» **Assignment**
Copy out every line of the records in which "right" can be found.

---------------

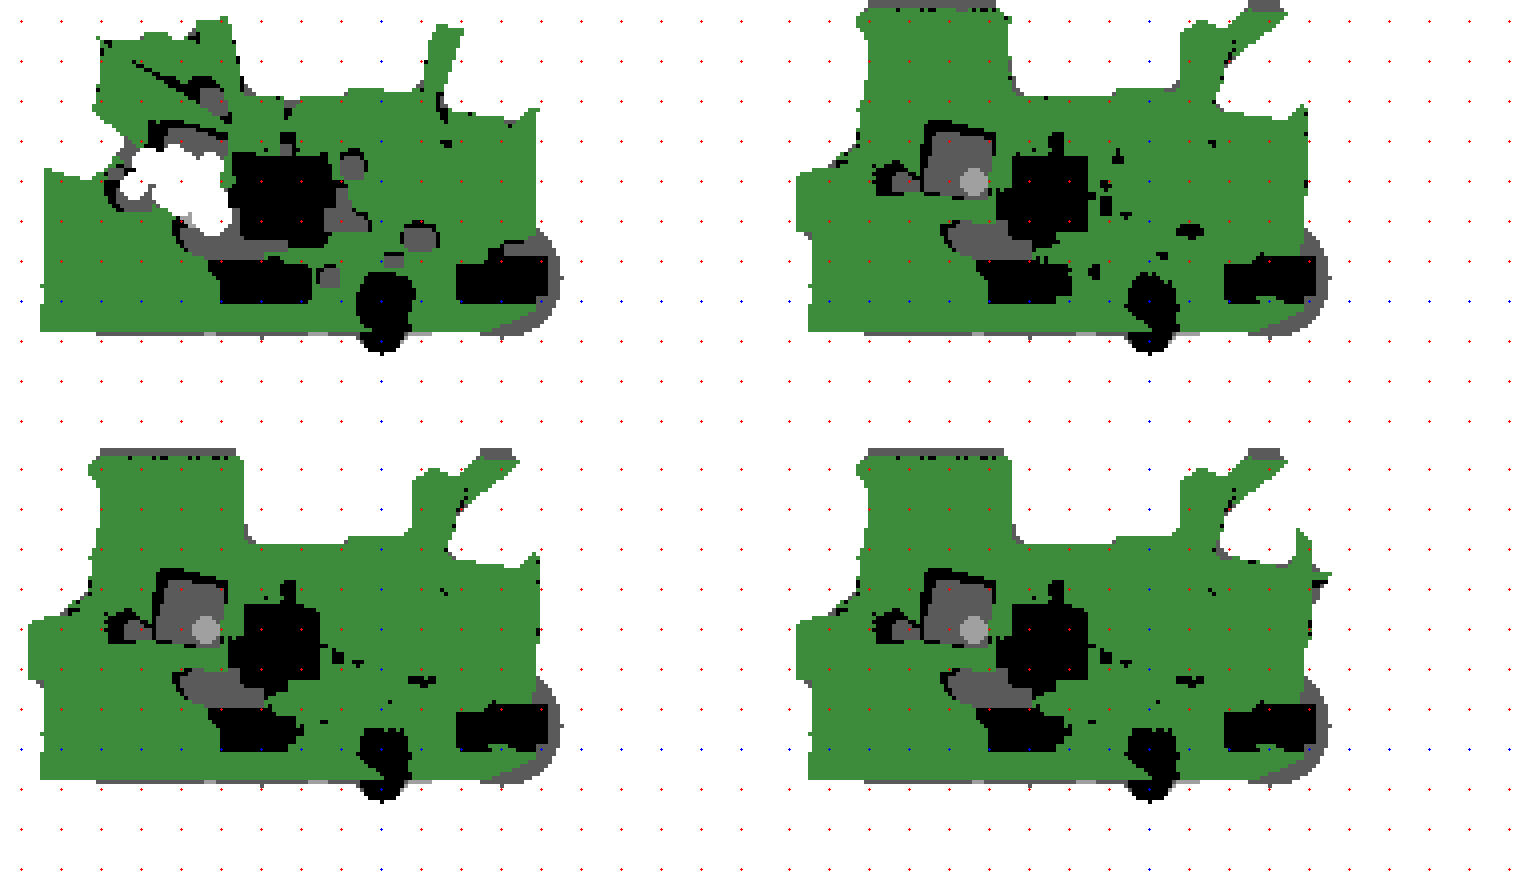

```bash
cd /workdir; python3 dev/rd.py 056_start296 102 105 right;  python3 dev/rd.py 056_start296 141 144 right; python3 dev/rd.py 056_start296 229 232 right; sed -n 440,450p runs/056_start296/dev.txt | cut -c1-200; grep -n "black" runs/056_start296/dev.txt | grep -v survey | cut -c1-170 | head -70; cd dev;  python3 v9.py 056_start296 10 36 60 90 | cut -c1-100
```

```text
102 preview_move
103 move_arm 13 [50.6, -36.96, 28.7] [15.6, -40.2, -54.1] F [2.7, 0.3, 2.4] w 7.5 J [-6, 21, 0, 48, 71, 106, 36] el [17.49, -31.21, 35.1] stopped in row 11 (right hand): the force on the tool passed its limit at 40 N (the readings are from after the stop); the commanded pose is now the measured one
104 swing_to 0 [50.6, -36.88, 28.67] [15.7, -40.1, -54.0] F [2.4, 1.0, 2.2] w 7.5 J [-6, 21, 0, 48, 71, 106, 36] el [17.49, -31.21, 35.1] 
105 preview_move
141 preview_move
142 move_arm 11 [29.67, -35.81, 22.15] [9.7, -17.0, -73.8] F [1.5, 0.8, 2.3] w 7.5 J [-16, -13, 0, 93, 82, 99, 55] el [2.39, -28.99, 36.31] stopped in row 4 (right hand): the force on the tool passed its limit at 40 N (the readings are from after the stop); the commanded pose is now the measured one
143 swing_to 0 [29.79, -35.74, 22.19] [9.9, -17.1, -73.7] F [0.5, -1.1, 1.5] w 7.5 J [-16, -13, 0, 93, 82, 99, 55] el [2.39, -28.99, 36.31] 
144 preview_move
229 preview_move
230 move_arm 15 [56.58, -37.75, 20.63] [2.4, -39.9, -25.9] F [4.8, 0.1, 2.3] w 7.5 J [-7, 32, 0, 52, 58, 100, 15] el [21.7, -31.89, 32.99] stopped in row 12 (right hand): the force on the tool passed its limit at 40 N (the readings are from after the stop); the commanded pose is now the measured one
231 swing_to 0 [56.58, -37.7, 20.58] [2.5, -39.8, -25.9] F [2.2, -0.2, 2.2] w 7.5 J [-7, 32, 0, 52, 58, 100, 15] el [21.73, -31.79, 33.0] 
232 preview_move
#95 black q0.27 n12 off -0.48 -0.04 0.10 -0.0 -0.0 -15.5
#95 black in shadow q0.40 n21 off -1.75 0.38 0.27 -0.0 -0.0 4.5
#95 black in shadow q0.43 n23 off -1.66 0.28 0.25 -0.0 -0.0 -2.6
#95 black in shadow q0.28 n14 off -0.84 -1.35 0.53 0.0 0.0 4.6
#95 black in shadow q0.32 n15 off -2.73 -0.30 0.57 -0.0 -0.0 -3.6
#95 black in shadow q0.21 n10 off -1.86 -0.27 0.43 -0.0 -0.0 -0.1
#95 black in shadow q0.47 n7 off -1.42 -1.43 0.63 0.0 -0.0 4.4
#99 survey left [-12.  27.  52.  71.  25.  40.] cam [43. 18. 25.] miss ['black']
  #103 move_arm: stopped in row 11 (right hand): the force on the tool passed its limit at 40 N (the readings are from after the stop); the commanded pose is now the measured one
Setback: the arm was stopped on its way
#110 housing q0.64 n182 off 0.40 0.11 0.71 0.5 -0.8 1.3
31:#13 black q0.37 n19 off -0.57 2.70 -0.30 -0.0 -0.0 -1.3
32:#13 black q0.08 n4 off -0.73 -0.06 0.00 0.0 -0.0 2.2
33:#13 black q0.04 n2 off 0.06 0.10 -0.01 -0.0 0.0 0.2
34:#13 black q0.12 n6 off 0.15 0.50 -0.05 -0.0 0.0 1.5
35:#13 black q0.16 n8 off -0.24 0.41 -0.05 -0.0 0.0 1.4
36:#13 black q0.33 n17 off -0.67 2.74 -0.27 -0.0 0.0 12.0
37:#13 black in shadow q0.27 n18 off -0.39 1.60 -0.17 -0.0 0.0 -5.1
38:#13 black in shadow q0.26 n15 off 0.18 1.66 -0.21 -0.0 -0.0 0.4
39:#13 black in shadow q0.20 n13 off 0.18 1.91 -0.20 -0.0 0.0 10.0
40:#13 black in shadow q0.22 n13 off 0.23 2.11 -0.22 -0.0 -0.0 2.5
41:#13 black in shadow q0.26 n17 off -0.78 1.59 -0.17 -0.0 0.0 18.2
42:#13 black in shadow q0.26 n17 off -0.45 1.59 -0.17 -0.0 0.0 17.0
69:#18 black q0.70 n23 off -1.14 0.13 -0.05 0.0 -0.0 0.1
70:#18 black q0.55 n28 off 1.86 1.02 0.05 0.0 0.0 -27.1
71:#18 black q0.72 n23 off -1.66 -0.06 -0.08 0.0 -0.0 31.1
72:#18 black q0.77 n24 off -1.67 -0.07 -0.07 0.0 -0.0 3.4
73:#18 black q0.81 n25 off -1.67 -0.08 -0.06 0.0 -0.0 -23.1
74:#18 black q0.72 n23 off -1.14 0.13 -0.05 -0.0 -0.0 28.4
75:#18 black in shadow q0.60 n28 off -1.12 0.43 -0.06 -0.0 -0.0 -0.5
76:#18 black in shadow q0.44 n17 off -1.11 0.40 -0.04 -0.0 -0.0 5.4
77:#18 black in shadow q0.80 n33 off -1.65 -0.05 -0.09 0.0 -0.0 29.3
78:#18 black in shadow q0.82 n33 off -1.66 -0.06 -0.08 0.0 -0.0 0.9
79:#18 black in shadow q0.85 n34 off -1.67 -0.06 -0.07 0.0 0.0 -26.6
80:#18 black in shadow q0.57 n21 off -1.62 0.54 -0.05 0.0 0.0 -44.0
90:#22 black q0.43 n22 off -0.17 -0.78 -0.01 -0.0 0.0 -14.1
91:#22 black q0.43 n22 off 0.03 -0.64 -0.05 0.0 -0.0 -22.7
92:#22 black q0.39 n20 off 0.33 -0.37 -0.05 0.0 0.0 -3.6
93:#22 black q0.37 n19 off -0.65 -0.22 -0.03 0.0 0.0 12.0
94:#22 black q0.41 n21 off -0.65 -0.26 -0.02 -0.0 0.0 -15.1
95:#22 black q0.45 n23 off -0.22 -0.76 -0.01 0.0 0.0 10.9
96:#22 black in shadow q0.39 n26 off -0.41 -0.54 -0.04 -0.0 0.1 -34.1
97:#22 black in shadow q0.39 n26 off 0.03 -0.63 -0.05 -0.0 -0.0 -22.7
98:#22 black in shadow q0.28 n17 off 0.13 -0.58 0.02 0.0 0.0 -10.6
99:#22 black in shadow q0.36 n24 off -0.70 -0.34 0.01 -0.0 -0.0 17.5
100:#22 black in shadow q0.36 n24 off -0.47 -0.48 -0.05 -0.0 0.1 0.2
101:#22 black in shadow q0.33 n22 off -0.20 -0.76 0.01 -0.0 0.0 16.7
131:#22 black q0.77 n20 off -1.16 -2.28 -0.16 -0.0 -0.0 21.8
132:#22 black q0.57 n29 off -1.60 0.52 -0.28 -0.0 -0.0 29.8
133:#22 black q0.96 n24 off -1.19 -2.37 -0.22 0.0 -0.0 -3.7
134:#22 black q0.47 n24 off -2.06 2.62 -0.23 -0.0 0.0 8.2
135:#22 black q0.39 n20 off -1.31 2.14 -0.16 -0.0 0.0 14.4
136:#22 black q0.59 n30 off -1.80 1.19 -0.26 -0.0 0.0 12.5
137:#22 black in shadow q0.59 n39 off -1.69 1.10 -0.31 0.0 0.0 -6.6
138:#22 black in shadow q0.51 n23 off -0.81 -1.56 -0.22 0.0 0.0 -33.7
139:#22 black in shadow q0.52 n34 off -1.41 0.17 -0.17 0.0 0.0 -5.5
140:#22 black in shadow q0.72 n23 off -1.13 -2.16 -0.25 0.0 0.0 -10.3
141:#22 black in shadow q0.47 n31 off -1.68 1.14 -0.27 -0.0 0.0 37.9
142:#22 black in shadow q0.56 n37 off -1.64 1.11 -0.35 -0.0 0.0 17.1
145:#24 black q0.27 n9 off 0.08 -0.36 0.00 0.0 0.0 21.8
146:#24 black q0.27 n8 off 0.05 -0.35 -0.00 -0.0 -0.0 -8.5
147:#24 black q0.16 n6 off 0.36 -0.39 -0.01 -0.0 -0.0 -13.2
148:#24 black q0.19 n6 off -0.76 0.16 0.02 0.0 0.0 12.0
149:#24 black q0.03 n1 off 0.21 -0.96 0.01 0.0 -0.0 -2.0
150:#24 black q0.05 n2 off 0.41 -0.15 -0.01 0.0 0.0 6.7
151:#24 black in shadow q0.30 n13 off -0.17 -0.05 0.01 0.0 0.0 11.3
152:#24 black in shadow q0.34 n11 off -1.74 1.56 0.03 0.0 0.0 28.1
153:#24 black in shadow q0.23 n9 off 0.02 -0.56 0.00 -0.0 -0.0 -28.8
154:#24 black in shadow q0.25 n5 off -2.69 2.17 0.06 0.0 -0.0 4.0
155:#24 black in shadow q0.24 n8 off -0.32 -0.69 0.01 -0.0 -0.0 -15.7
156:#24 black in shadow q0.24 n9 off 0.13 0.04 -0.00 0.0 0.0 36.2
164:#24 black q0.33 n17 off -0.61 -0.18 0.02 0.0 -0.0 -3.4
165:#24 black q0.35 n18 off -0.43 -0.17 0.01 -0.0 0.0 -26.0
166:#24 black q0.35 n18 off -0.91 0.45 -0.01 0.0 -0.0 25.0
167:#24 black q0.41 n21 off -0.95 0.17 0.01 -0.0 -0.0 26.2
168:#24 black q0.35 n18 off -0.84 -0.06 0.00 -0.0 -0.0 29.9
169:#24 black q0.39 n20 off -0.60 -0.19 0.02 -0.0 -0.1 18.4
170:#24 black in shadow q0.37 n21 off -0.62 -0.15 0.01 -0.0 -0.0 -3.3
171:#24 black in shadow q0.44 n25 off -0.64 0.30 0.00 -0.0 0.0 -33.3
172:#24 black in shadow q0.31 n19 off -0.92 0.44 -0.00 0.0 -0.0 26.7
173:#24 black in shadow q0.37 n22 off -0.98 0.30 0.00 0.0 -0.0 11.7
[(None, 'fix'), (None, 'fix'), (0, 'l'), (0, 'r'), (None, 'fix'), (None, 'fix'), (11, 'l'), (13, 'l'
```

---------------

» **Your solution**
cd /workdir; python3 dev/rd.py 056_start296 102 105 right;  python3 dev/rd.py 056_start296 141 144 right; python3 dev/rd.py 056_start296 229 232 right; sed -n 440,450p runs/056_start296/dev.txt | cut -c1-200; grep -n "black" runs/056_start296/dev.txt | grep -v survey | cut -c1-170 | head -70; cd dev;  python3 v9.py 056_start296 10 36 60 90 | cut -c1-100
103 move_arm 13 [50.6, -36.96, 28.7] [15.6, -40.2, -54.1] F [2.7, 0.3, 2.4] w 7.5 J [-6, 21, 0, 48, 71, 106, 36] el [17.49, -31.21, 35.1] stopped in row 11 (right hand): the force on the tool passed its limit at 40 N (the readings are from after the stop); the commanded pose is now the measured one
142 move_arm 11 [29.67, -35.81, 22.15] [9.7, -17.0, -73.8] F [1.5, 0.8, 2.3] w 7.5 J [-16, -13, 0, 93, 82, 99, 55] el [2.39, -28.99, 36.31] stopped in row 4 (right hand): the force on the tool passed its limit at 40 N (the readings are from after the stop); the commanded pose is now the measured one
230 move_arm 15 [56.58, -37.75, 20.63] [2.4, -39.9, -25.9] F [4.8, 0.1, 2.3] w 7.5 J [-7, 32, 0, 52, 58, 100, 15] el [21.7, -31.89, 32.99] stopped in row 12 (right hand): the force on the tool passed its limit at 40 N (the readings are from after the stop); the commanded pose is now the measured one
  #103 move_arm: stopped in row 11 (right hand): the force on the tool passed its limit at 40 N (the readings are from after the stop); the commanded pose is now the measured one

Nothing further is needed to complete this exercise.